The players, along with Vogt and certainly Antonetti, are making the tight-fisted Dolan ownership group look good. Sox chairman Jerry Reinsdorf definitely can’t relate.

Kwan’s return shouldn’t be far off. First baseman Josh Naylor has 10 home runs, one off the AL lead, and he and third baseman Jose Ramirez — ever the lineup’s anchor — rank among the top six in the league in RBI.

But where the Guardians truly stand out is with the ‘‘little’’ things that actually aren’t little at all. They entered the series against the Sox hitting a robust .293 with runners in scoring position and a far-better-than-most .277 in the late innings of close games. They don’t strike out much and swipe all the bags they can. The bullpen has been the second-best (to the Yankees’) in the majors, and closer Emmanuel Clase is as automatic as it gets.

It helps to have a five-time All-Star who busts it as hard as anybody.

‘‘He plays his ass off and loves the game so much, we just try to stay at his level,’’ Naylor said of Ramirez.

And to have a skipper who appears to have a knack for the gig.

‘‘I honestly think he’s good at everything,’’ Naylor said.

Best of all might be the overall attitude and vibe. It’s hard to beat.
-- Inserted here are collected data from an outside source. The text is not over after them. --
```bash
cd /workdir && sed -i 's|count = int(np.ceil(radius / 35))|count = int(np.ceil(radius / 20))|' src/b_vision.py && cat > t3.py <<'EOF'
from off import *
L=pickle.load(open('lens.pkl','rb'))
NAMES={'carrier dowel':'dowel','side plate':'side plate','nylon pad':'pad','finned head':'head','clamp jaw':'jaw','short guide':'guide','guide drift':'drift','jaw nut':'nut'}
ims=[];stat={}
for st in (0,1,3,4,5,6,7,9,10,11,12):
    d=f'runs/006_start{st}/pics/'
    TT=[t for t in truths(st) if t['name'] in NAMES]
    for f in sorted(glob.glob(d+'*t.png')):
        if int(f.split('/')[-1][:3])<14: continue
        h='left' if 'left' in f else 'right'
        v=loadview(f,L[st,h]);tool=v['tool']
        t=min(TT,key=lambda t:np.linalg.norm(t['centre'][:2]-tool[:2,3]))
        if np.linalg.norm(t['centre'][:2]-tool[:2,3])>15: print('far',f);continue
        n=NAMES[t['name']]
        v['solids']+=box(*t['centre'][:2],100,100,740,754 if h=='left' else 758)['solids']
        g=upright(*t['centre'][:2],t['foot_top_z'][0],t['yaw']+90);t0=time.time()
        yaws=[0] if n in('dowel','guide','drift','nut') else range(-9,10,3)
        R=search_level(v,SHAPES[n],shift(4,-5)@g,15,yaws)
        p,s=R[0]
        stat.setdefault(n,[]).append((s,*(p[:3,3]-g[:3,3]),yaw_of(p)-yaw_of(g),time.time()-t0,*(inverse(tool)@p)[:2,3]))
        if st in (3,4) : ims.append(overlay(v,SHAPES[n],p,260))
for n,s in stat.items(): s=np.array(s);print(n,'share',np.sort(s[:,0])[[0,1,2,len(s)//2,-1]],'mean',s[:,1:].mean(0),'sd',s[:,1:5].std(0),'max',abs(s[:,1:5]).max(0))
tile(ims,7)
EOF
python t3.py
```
‘‘It’s hard to describe how good the team chemistry is,’’ Naylor said, ‘‘but it’s the way we play for each other. We don’t play for any individual stats. I know other [teams] say that, but I’m not just saying it. What encourages us daily is to fight for each other. We do a lot of things for each other on this team. We take care of each other.’’

The Sox undoubtedly could learn a thing or two.